President's weekly report — April 10, 2015

April 10, 2015 | By ROB RIVETT

Wetlands — Major victory in the 8th Circuit

The 8th Circuit handed us this major victory today in Hawkes v. United States.  The decision is a wonder to read because the court “got it.”  It understood that requiring a landowner to seek a wetlands permit when the landowner doesn’t think there are any jurisdictional wetlands has legal effect and should be appealable (these “wetlands” are a peat bog 120 miles from the nearest navigable waterway.)  It understood that because it can take years and hundreds of thousands of dollars to obtain a wetlands  permit, a wetlands jurisdictional determination should be appealable.  And it understood that when the Corps tells a landowner’s employees to “start looking for another job” (meaning no permit is forthcoming), when it asks for detailed information requests that would cost more than $100,000 to fulfill, and when it ignores the advice of its own administrative appellate process and continues to maintain a property is a wetland, then it is time to allow the landowner to appeal to a court of law.  As the court put it,

The prohibitive costs, risk, and delay of these alternatives to immediate judicial review evidence a transparently obvious litigation strategy: by leaving appellants with no immediate judicial review and no adequate alternative remedy, the Corps will achieve the result its local officers desire, abandonment of the peat mining project, without having to test whether its expansive assertion of jurisdiction — rejected by one of their own commanding officers on administrative appeal — is consistent with the Supreme Court’s limiting decision in Rapanos.
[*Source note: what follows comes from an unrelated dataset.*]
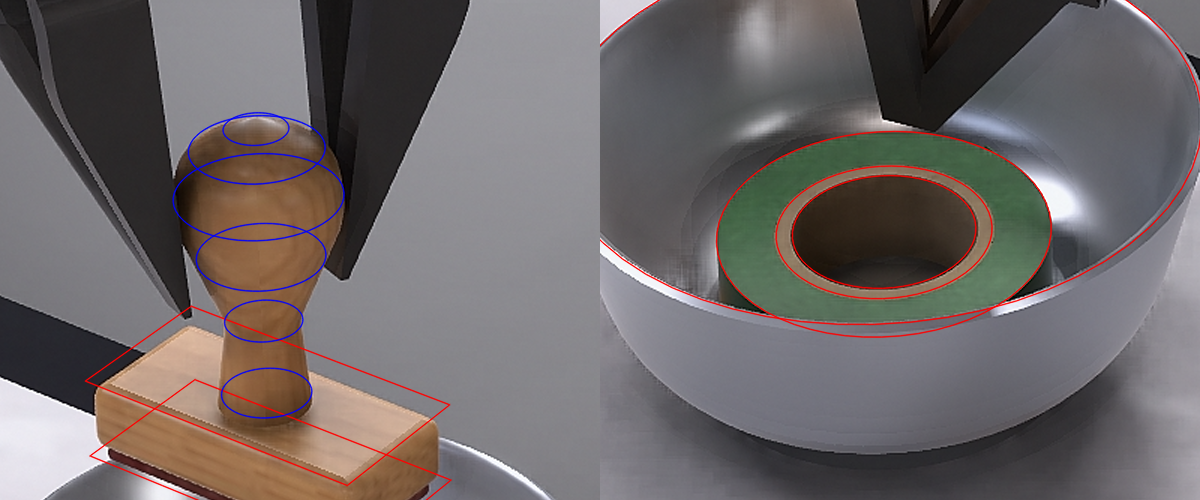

Amen.  For more detail on this case, read about it on our blog here.

Victory for our children — Charter schools victory in California

The California Supreme Court ruled in favor of California’s charter schools in its long-awaited decision in California Charter Schools Association v. Los Angeles Unified School District. California voters adopted the charter school program in order to provide students and their parents alternatives to California’s failing schools.  Charter schools are designed to compete, and make better, traditional school programs that are now burdened by hidebound bureaucracies, coddled incompetents, and union-dominated boards. While they do not provide the same degree of competitive choice as found in other states that have more robust private-school voucher programs, California’s charter schools provide alternative public school programs within existing school district infrastructure. And therein lies the rub.  State law mandates that school districts free up some of their resources to accommodate the charter schools.  But some districts, like the defendant Los Angeles district here, have tried to limit the competition by limiting the resources available to the charter schools.  As our blog post explains in more detail here, the Supreme Court said “no,” the school district cannot violate state law by making up its own rules on the sharing of resources with its charter schools.  You can find our amicus brief in support of the charter schools here.

Property rights — affordable housing scheme before California Supreme Court

We argued California Building Association v. City of San Jose before the California Supreme Court this week.  This is the case where we are challenging San Jose’s shakedown of new home builders, where the City is demanding that builders of 20 or more market-rate homes contribute three homes to the city’s supply of “affordable” housing by selling those homes for less than what they are worth to low-income buyers and slapping on deed restrictions to cement in the price reductions.  Alternatively, the builders can give the City land or cash — at $122,000 per home.  We expect a decision within 90 days.  For video and podcast links, see our blog here.

Economic Liberties project — unreasonable licensing requirements in Nevada

We filed this reply in support of our motion for a preliminary injunction in Castillo v. Ingram This is the case where we’re arguing that the state should not make a brick and mortar office a requirement of having a private investigator’s license in Nevada.

Property rights — coastal land rights in Massachusetts

Last month, we offered oral remarks at a hearing of the Massachusetts Coastal Erosion Commission regarding its preliminary report on proposals to respond to coastal erosion. This week PLF sent written comments to the Commission, which included analysis of the Commission’s draft report and some suggestions for its improvement. Among other things, we advised the Commission it needed to acknowledge at least the most obvious protections for private landowners in both the Massachusetts and United States Constitutions.  Put simply, the purported solution to coastal erosion of letting homes fall into the sea is not a solution and is not lawful.  For more on this, see our blog post here.

Free Enterprise Project — Arbitration in New Jersey

PLF went racing in the streets this week up to the swamps of Jersey to file an amicus brief in an arbitration case pending at the New Jersey Supreme Court. In Morgan v. Sanford Brown, we argue that the Court should uphold a lower court decision to enforce an arbitration agreement and send the parties to arbitration.  The lower court held that people in New Jersey might not understand that the word “arbitrate” in a contract actually means “arbitrate” at the exclusion of a court trial.  We think the people of New Jersey are smarter than that.  But do see our blog post if you want to explore further the lyrical intersection between New Jersey culture and the law.